The "Old Stone House" on Ware Creek, according to the Virginia historians, was the resort, at three different times, of the disembodied spirits of famous historical characters. "This unfinished stone edifice, evidently designed for a fortification, stands on a hill facing the water, and is difficult of access by reason of the impenetrable thickets and ravines overgrown with mountain laurel by which it is surrounded. Only by following a narrow path on the top of a wooded ridge can it be approached."[86]In consequence of its evil name nobody two hundred years ago ever visited it; and if a belated huntsman stumbled upon it by accident, he made haste to retrace his steps, frightened by the dark corners suggestive of hiding-places, and awed by the warningwhispers of the wind as it sighed through the pines.
The country around it is desolate. The ravines are filled with poisonous vines and tenanted by the deadly rattlesnake. The house itself is a roofless ruin, embroidered by ivy and caressed by the Virginia creeper, the long boughs of which, like long arms, wave in the air to warn away all intruders.
The building is small, of solid masonry, the walls two feet thick, pierced with loopholes for musketry. There is one door from which stone steps descend to an underground chamber. This is probably the first stone house ever built by the English colonists, and is generally conceded by historians and antiquarians to be the edifice of which in 1609 Anas Todkill and others wrote to the London Company, "We built a fort for a retreat neere a convenient river, upon a high commanding hill very hard to be assaulted and easie to be defended; but the want of corne occasioned the end of all our worke, it being worke enough to provide victuall."
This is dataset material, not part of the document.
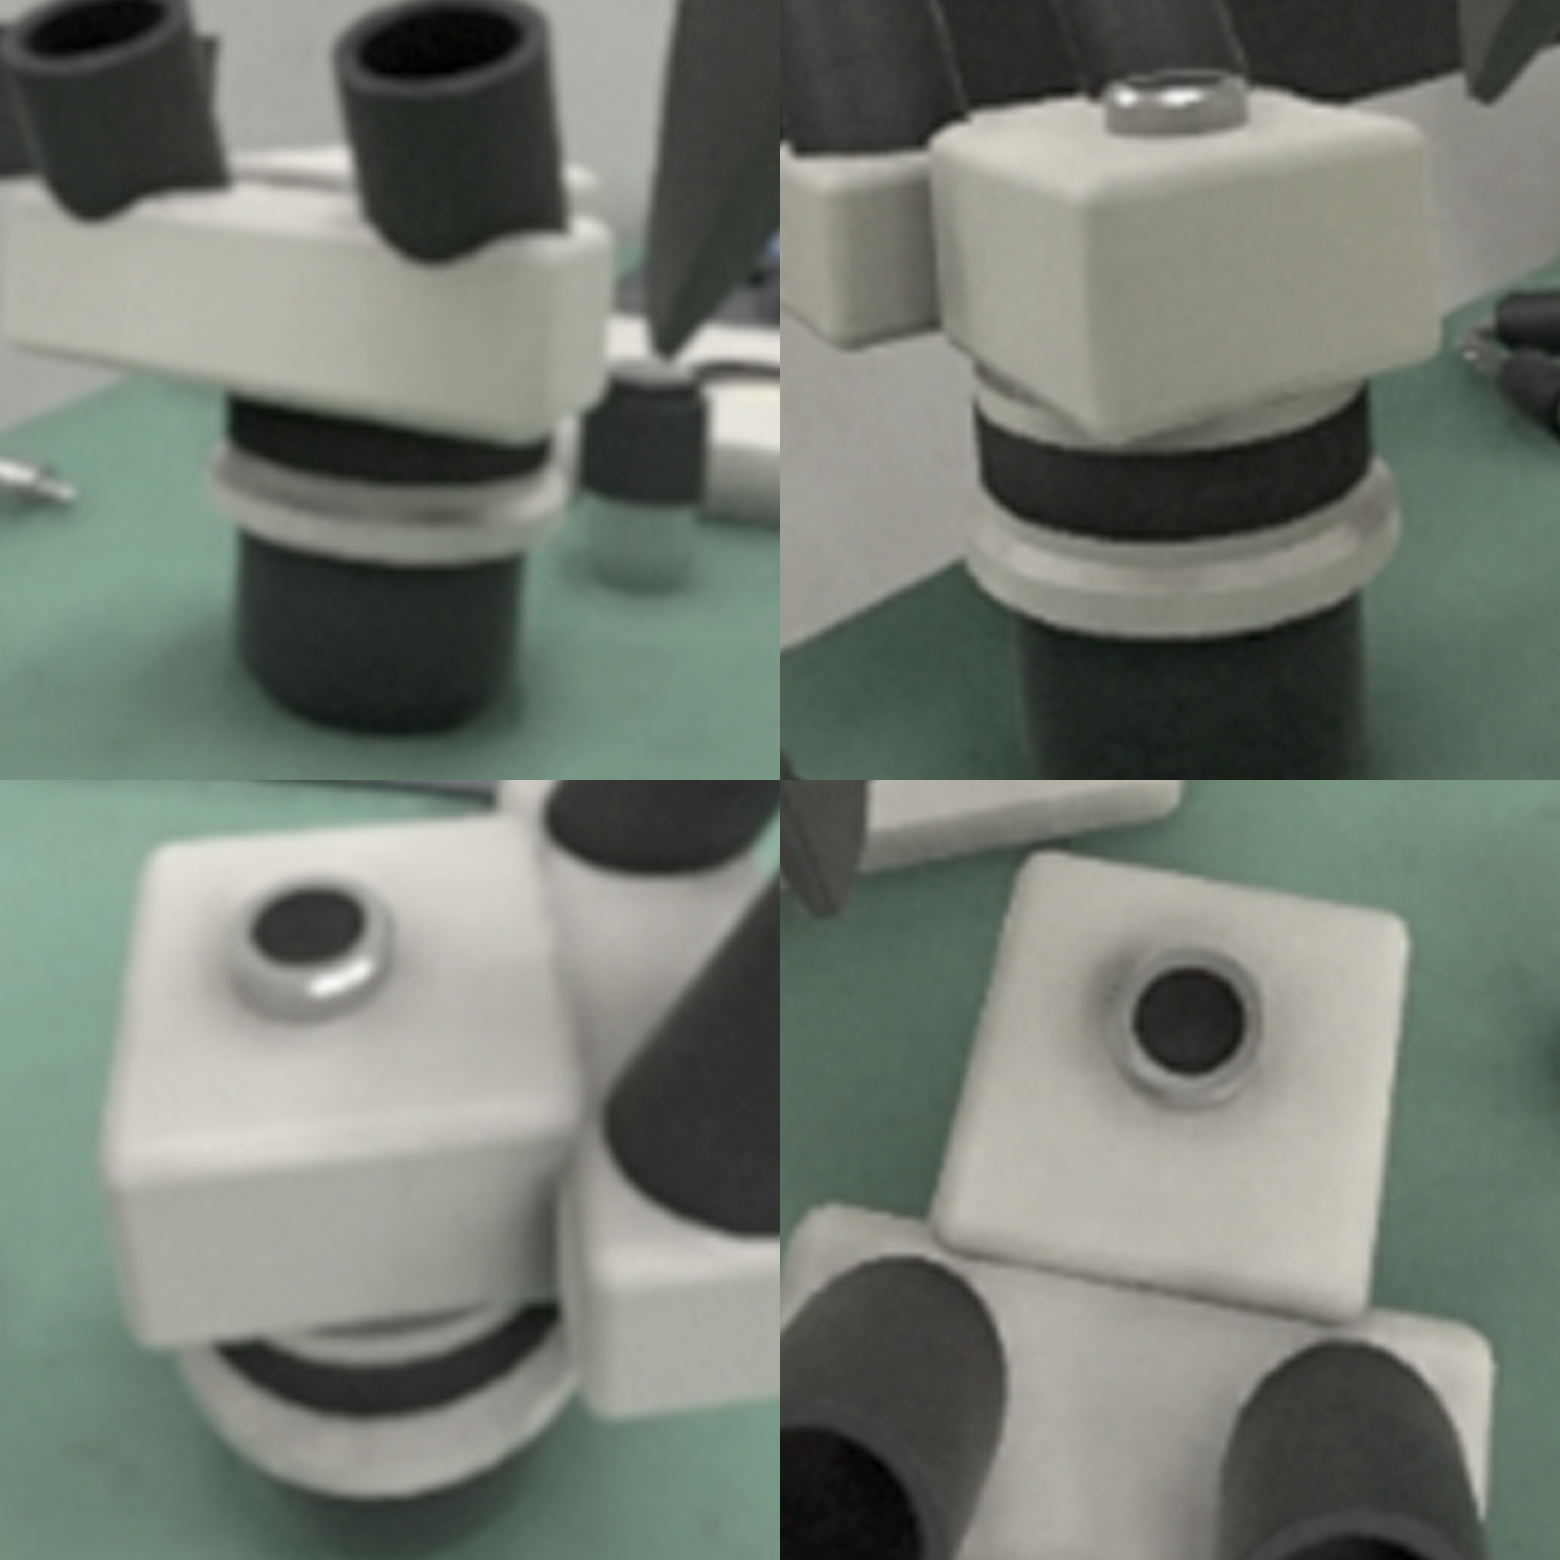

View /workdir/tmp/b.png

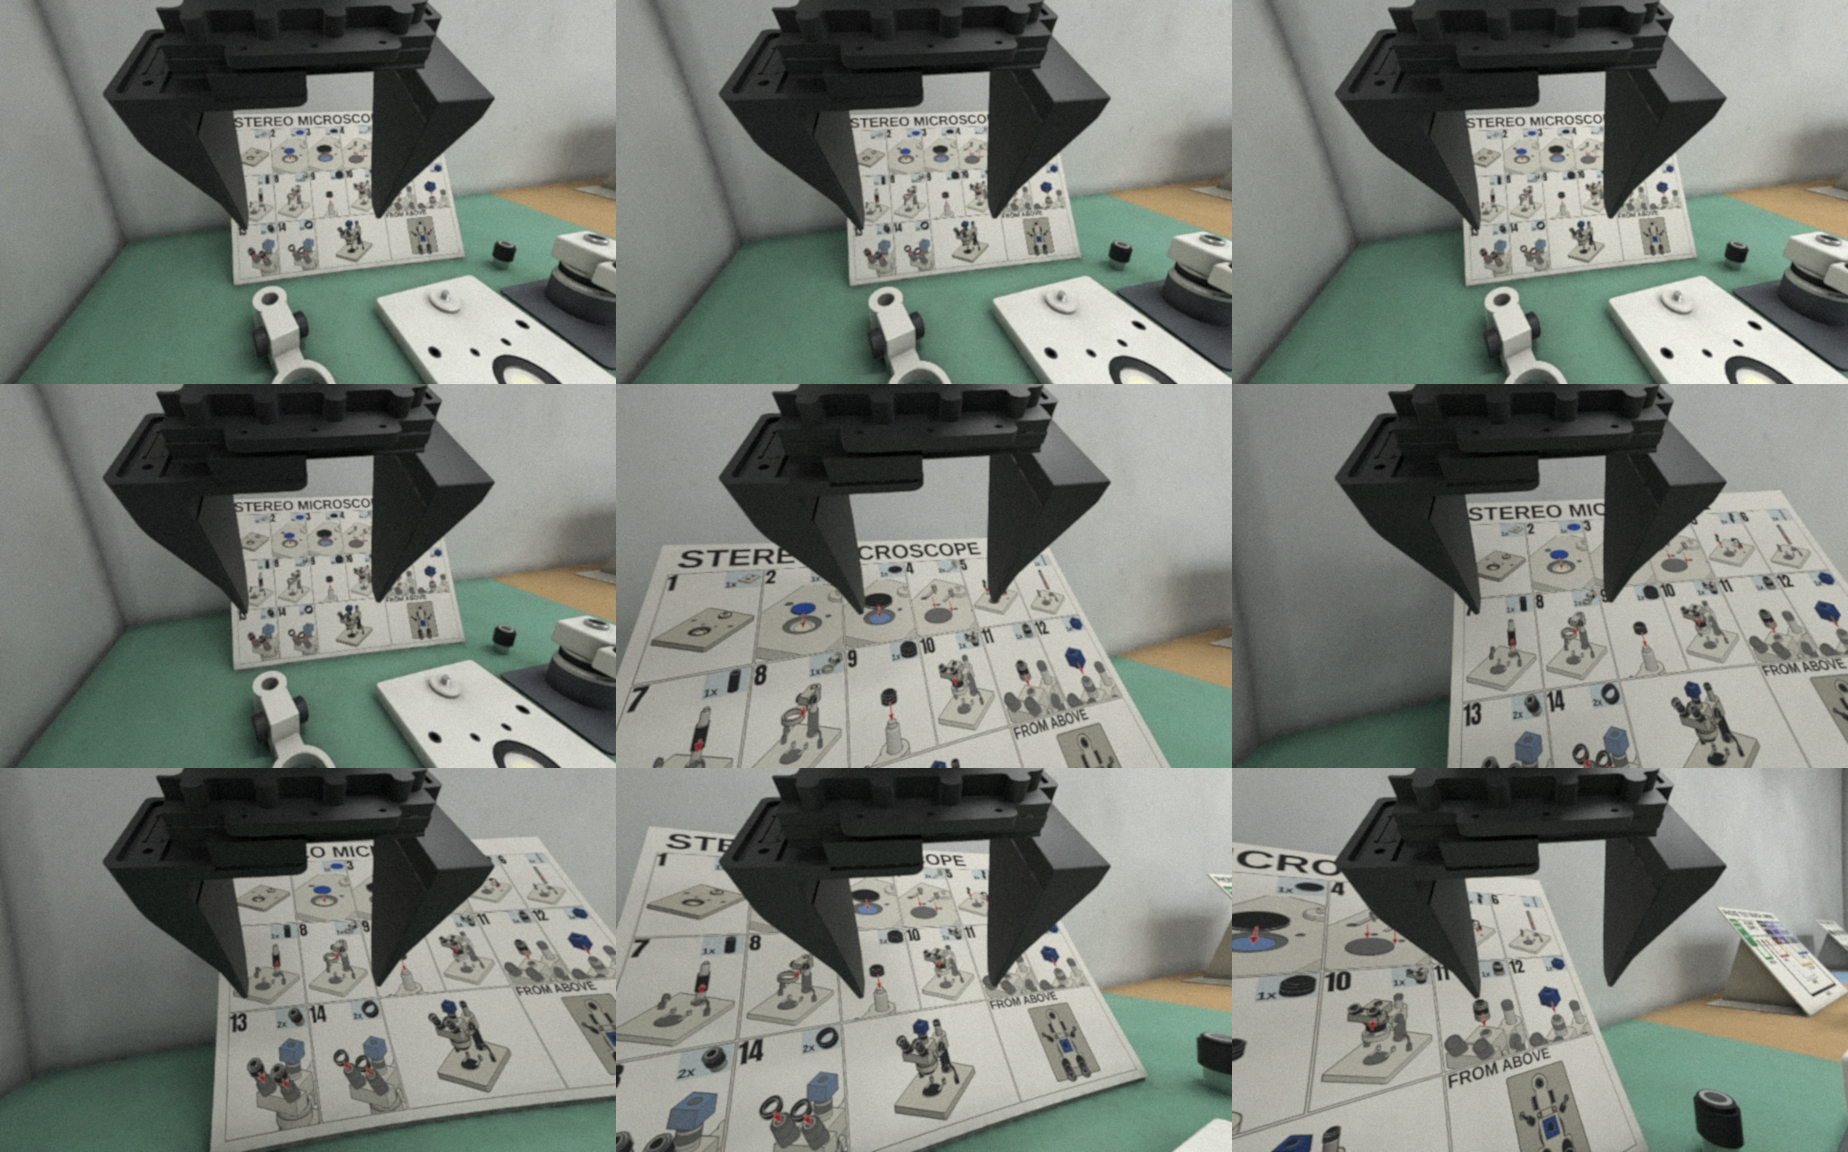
In this provision of "victuall," the starving colonists, as we have seen, were aided by Pocahontas, who brought, it is supposed, her "wild train" laden with baskets of food as far as this house, and there dismissing them, waited for Captain John Smith. The spot was favourable as a hiding-place from the fury of her father, the old king whose house was not far away, with its substantial chimney built by the treacherous Dutchmen. Here Pocahontas may have rested when she came "through the irksome woods with shining eyes" to warn her hero of danger and treachery from her own people.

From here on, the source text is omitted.